With this in mind I decided to cease feeding the house's habit and buy in a chunk of rechargeables in one go to provide a maintenance dose of AA power. A search on t'internet led me to the eBay website  of RechargeableBatteries.co.uk who had 40 2000mAh Sanyo Eneloop batteries on offer for £65. These are low self-discharge batteries which should be good for the low-use low-drain toys that are scattered around the house. As I'm always a bit wary buying off the web and the eBay shop has only been running since 17/12/10 a quick Whois gave the domain registrant as Supreme Imports who, according to their website, is the largest battery distributor in the world) so that's OK then.

Batteries arrived within 4 days of ordering. JOB DONE.

Sunday 16 January 2011

Did someone say Project?

We are supposed to be having a major clear out of the junkyard that is the kid’s playroom. As is to be expected this should generate small fix-it jobs on a large scale . It would if it was being done with any speed, that is, but the Major is far too busy to progress her first project of the New Year. Hence it can be carried out at my more reasoned and logical pace, which also happens to be quite a bit more leisurely…

Anyhoo the first quarter of the room (also the one which the least in it) yielded enough floor space to fit another small desk into the room.
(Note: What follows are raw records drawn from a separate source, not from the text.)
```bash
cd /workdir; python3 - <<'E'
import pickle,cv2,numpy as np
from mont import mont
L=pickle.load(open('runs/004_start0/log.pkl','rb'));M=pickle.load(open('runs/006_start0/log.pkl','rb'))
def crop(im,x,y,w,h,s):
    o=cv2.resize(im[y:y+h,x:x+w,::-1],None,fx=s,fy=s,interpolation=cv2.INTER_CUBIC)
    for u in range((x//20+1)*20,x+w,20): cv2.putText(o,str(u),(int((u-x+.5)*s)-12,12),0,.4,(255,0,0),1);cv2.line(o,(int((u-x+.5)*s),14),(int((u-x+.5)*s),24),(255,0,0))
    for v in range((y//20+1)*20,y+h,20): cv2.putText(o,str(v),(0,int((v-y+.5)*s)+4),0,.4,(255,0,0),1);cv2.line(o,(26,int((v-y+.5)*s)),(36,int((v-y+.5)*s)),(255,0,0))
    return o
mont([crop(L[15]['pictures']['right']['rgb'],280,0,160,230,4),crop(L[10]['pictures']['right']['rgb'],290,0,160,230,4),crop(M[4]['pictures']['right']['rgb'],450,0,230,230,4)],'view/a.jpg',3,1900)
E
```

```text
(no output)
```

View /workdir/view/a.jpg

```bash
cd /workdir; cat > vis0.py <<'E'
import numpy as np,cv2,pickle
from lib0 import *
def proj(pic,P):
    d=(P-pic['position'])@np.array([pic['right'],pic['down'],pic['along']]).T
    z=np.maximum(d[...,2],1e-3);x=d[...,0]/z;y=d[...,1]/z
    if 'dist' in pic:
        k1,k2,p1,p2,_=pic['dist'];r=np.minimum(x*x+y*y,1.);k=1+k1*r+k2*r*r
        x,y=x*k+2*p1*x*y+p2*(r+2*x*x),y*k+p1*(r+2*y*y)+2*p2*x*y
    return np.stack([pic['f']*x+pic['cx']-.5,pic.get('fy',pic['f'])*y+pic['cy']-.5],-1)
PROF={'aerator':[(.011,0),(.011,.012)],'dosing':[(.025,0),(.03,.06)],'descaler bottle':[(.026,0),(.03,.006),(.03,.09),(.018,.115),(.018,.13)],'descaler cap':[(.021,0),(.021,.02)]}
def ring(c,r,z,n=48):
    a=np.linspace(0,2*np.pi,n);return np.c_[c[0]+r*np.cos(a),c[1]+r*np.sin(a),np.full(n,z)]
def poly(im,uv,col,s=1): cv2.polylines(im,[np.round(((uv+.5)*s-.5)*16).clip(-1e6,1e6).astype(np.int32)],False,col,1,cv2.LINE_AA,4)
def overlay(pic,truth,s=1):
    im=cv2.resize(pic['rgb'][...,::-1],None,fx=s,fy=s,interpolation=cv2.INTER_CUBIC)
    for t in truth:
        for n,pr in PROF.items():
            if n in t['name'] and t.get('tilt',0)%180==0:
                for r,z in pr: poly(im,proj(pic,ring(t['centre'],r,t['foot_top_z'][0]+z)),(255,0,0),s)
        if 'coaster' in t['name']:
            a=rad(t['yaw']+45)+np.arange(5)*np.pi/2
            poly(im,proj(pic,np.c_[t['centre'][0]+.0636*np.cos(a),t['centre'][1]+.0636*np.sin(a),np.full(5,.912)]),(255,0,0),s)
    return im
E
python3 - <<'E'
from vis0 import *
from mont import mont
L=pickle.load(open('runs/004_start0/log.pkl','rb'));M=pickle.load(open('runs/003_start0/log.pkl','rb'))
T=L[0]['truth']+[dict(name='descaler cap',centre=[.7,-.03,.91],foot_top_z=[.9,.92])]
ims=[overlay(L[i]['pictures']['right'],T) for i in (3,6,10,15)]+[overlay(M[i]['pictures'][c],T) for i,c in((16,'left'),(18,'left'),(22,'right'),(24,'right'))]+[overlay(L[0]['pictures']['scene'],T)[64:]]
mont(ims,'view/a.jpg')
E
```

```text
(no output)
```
I managed to swing it past the Major on the grounds that the current ‘70s office surplus desk could be used as messy/craft area for the kids  (ie code for a small scale indoor workbench for me,  mwhah-ha-ha-hah!).

At the moment the world and his wife are ditching their computer desks when they get a laptop and they are frequently available on Freecycle. As I am of a functional/utilitarian bent I don’t care what it looks like just as long as it fits into the space  and does the job so that suits me. A day later we had a perfectly reasonable pine corner desk. Result.